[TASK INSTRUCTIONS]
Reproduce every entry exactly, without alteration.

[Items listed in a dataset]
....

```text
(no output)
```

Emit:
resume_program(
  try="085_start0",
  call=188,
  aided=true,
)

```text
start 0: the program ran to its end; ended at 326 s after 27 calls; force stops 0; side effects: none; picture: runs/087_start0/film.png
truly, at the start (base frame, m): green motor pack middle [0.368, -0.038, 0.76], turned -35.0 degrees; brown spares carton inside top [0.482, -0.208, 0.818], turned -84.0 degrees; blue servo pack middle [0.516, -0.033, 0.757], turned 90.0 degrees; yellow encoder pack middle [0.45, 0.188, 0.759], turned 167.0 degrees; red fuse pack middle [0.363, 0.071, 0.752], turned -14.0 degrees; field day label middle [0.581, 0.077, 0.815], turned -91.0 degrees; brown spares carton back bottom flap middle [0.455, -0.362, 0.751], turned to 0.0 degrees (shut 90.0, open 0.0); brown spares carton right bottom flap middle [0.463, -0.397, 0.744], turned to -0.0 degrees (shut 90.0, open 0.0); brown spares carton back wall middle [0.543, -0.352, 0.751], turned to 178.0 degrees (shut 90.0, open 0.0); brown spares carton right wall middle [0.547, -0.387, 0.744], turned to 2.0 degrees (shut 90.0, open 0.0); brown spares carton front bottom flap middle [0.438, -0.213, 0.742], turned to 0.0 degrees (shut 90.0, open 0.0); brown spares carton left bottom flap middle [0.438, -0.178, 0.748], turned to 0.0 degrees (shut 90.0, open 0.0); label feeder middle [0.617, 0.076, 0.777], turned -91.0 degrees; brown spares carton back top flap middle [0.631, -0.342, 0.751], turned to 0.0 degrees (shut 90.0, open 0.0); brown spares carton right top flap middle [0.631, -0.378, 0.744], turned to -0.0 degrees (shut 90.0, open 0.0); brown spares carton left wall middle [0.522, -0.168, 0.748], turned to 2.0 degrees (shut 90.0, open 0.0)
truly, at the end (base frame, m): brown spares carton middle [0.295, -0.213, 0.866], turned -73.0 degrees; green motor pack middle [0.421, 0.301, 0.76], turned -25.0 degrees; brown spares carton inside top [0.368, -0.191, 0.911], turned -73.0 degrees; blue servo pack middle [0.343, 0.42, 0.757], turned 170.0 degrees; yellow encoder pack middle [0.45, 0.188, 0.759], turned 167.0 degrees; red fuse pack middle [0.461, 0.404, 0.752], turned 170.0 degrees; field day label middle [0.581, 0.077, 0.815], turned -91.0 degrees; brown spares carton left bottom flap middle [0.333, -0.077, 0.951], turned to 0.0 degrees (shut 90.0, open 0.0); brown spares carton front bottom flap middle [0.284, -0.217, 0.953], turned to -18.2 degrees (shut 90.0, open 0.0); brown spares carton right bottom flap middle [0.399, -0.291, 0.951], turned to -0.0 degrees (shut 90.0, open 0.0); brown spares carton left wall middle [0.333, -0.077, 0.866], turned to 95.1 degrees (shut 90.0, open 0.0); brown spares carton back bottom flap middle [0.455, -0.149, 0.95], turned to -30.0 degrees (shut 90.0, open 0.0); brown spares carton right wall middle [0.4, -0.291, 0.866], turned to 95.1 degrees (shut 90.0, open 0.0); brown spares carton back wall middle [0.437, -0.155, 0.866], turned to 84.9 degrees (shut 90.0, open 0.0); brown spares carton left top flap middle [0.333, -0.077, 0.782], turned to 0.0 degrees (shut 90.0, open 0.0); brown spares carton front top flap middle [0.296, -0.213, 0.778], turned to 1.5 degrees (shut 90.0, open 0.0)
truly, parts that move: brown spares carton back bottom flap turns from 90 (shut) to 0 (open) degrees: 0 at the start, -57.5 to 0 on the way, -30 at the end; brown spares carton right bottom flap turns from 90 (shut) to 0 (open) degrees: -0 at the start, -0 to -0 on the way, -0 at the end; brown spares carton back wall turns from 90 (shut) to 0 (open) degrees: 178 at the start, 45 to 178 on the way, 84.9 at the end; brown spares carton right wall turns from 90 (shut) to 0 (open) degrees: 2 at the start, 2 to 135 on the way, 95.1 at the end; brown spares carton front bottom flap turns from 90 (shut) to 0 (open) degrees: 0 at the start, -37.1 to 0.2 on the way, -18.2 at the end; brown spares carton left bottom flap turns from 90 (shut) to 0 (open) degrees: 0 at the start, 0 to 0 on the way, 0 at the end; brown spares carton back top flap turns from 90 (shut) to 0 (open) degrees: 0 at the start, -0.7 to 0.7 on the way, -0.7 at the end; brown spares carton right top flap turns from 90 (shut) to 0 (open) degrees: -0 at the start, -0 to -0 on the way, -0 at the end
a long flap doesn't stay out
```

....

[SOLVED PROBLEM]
```text
(no output)
```

Emit:
resume_program(
  try="085_start0",
  call=188,
  aided=true,
)

```text
start 0: the program ran to its end; ended at 326 s after 27 calls; force stops 0; side effects: none; picture: runs/087_start0/film.png
truly, at the start (base frame, m): green motor pack middle [0.368, -0.038, 0.76], turned -35.0 degrees; brown spares carton inside top [0.482, -0.208, 0.818], turned -84.0 degrees; blue servo pack middle [0.516, -0.033, 0.757], turned 90.0 degrees; yellow encoder pack middle [0.45, 0.188, 0.759], turned 167.0 degrees; red fuse pack middle [0.363, 0.071, 0.752], turned -14.0 degrees; field day label middle [0.581, 0.077, 0.815], turned -91.0 degrees; brown spares carton back bottom flap middle [0.455, -0.362, 0.751], turned to 0.0 degrees (shut 90.0, open 0.0); brown spares carton right bottom flap middle [0.463, -0.397, 0.744], turned to -0.0 degrees (shut 90.0, open 0.0); brown spares carton back wall middle [0.543, -0.352, 0.751], turned to 178.0 degrees (shut 90.0, open 0.0); brown spares carton right wall middle [0.547, -0.387, 0.744], turned to 2.0 degrees (shut 90.0, open 0.0); brown spares carton front bottom flap middle [0.438, -0.213, 0.742], turned to 0.0 degrees (shut 90.0, open 0.0); brown spares carton left bottom flap middle [0.438, -0.178, 0.748], turned to 0.0 degrees (shut 90.0, open 0.0); label feeder middle [0.617, 0.076, 0.777], turned -91.0 degrees; brown spares carton back top flap middle [0.631, -0.342, 0.751], turned to 0.0 degrees (shut 90.0, open 0.0); brown spares carton right top flap middle [0.631, -0.378, 0.744], turned to -0.0 degrees (shut 90.0, open 0.0); brown spares carton left wall middle [0.522, -0.168, 0.748], turned to 2.0 degrees (shut 90.0, open 0.0)
truly, at the end (base frame, m): brown spares carton middle [0.295, -0.213, 0.866], turned -73.0 degrees; green motor pack middle [0.421, 0.301, 0.76], turned -25.0 degrees; brown spares carton inside top [0.368, -0.191, 0.911], turned -73.0 degrees; blue servo pack middle [0.343, 0.42, 0.757], turned 170.0 degrees; yellow encoder pack middle [0.45, 0.188, 0.759], turned 167.0 degrees; red fuse pack middle [0.461, 0.404, 0.752], turned 170.0 degrees; field day label middle [0.581, 0.077, 0.815], turned -91.0 degrees; brown spares carton left bottom flap middle [0.333, -0.077, 0.951], turned to 0.0 degrees (shut 90.0, open 0.0); brown spares carton front bottom flap middle [0.284, -0.217, 0.953], turned to -18.2 degrees (shut 90.0, open 0.0); brown spares carton right bottom flap middle [0.399, -0.291, 0.951], turned to -0.0 degrees (shut 90.0, open 0.0); brown spares carton left wall middle [0.333, -0.077, 0.866], turned to 95.1 degrees (shut 90.0, open 0.0); brown spares carton back bottom flap middle [0.455, -0.149, 0.95], turned to -30.0 degrees (shut 90.0, open 0.0); brown spares carton right wall middle [0.4, -0.291, 0.866], turned to 95.1 degrees (shut 90.0, open 0.0); brown spares carton back wall middle [0.437, -0.155, 0.866], turned to 84.9 degrees (shut 90.0, open 0.0); brown spares carton left top flap middle [0.333, -0.077, 0.782], turned to 0.0 degrees (shut 90.0, open 0.0); brown spares carton front top flap middle [0.296, -0.213, 0.778], turned to 1.5 degrees (shut 90.0, open 0.0)
truly, parts that move: brown spares carton back bottom flap turns from 90 (shut) to 0 (open) degrees: 0 at the start, -57.5 to 0 on the way, -30 at the end; brown spares carton right bottom flap turns from 90 (shut) to 0 (open) degrees: -0 at the start, -0 to -0 on the way, -0 at the end; brown spares carton back wall turns from 90 (shut) to 0 (open) degrees: 178 at the start, 45 to 178 on the way, 84.9 at the end; brown spares carton right wall turns from 90 (shut) to 0 (open) degrees: 2 at the start, 2 to 135 on the way, 95.1 at the end; brown spares carton front bottom flap turns from 90 (shut) to 0 (open) degrees: 0 at the start, -37.1 to 0.2 on the way, -18.2 at the end; brown spares carton left bottom flap turns from 90 (shut) to 0 (open) degrees: 0 at the start, 0 to 0 on the way, 0 at the end; brown spares carton back top flap turns from 90 (shut) to 0 (open) degrees: 0 at the start, -0.7 to 0.7 on the way, -0.7 at the end; brown spares carton right top flap turns from 90 (shut) to 0 (open) degrees: -0 at the start, -0 to -0 on the way, -0 at the end
a long flap doesn't stay out
```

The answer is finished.